Но вечно это не продлилось. Однажды Фонтранжу пришлось уехать; он вернулся в Париж неделю спустя, ночным поездом, прибывшим как раз на рассвете, но, увы, та метаморфоза, которой он достигал во фраке и накидке, теперь, в дорожном костюме, ему не удалась. Комната Эглантины была заперта на ключ. Он в полной растерянности улегся спать, встал после полудня и торопливо, не глядя по сторонам, прошел по коридорам, боясь встретить Эглантину, проснувшуюся навсегда. Ужинал он рано, в своем баре, но и бар сделался неузнаваем, ибо хозяин, официанты, завсегдатаи, все они были приверженцами дня, а не ночи. Вот и женщины теперь смело подходили к его столику. Сдержанность Фонтранжа, выглядевшая добродетелью в глазах Александра, показалась дневному бармену обыкновенной порочностью, и он взглядом направил к посетителю женщину в ярко-красном платье. Короче сказать, внешний мир тоже проснулся и ополчился на него. К десяти часам вечера, по возвращении домой, он узнал от дворецкого, что Эглантину в тяжелом состоянии отвезли в клинику Альма. Мадам только что позвонила и сказала, что необходимо переливание крови.
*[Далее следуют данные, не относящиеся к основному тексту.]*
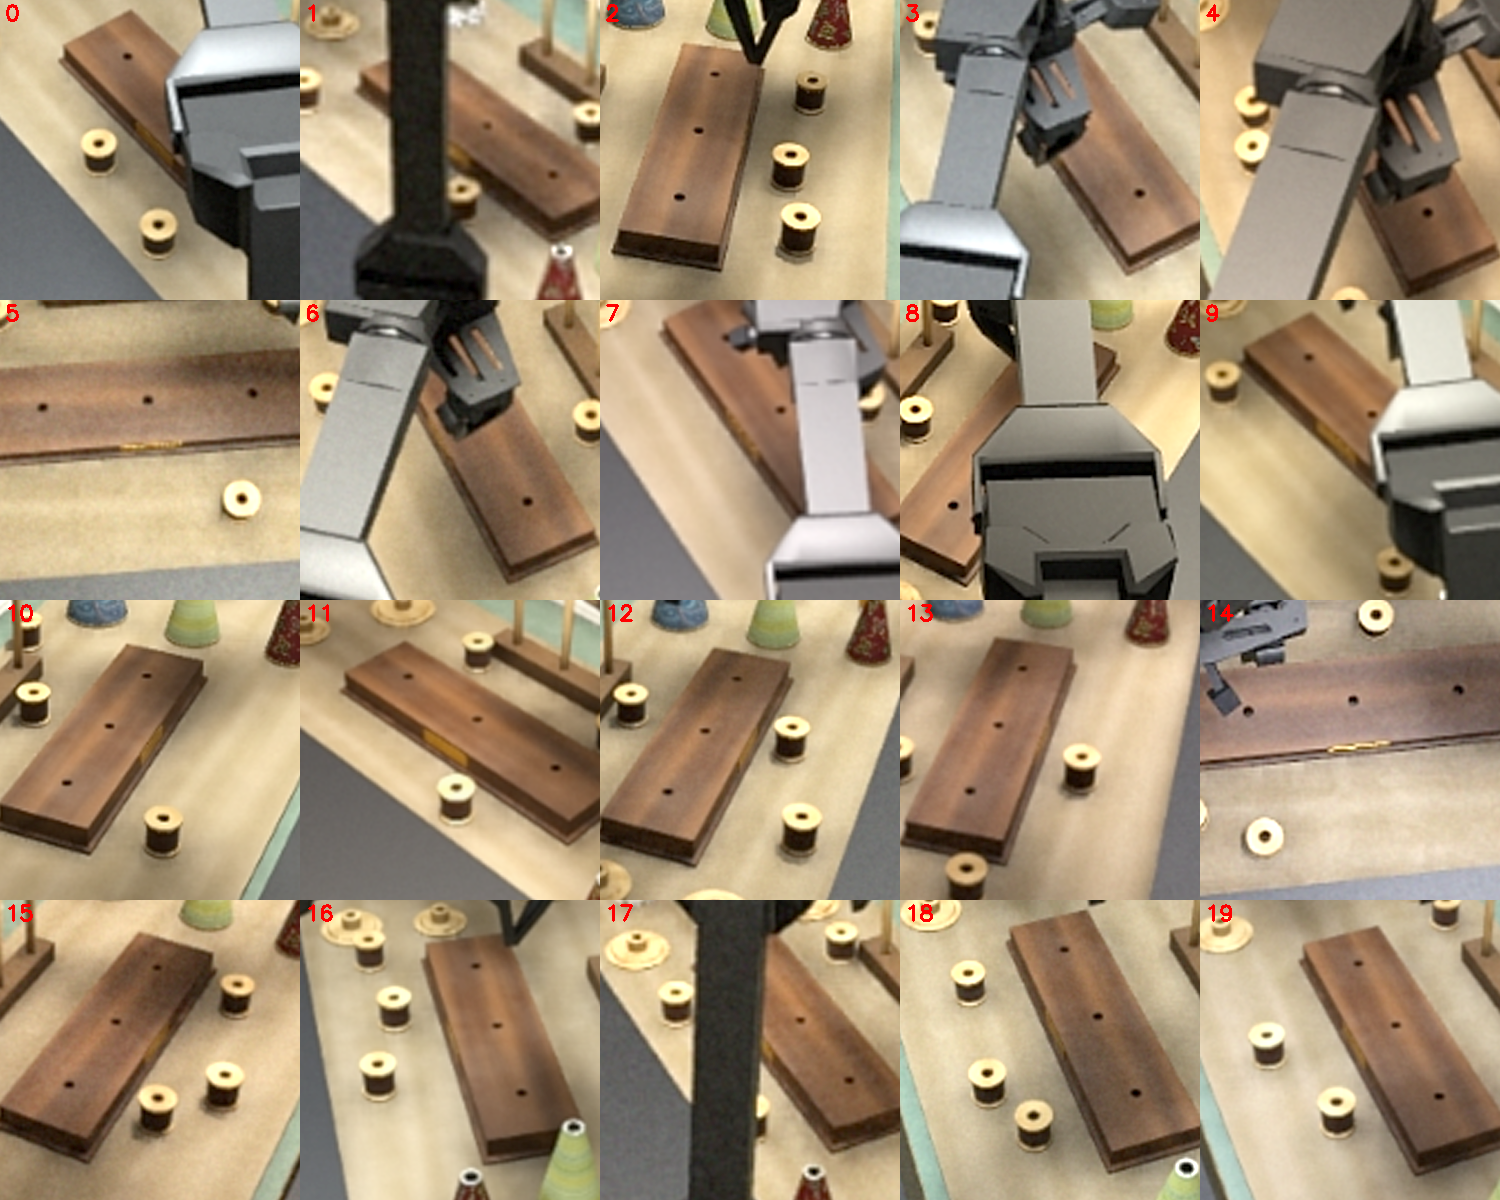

Она разыскивает донора, но уже поздно и вдобавок сегодня воскресенье. Доброхоты, в принципе готовые пожертвовать своей кровью, либо уже спят, либо прохлаждаются на природе где-нибудь в окрестностях Марны. Вернее всего, подошел бы некий Монтазо, сделавший из благородного донорского дела почти профессию и уже хорошо знакомый врачам клиники. Но он ушел в музыкальное общество, и никто не может сказать, в какое именно. Сейчас мадам названивает в Центральную справочную филармонических обществ.

Фонтранж, так и не успевший снять накидку, тотчас вышел.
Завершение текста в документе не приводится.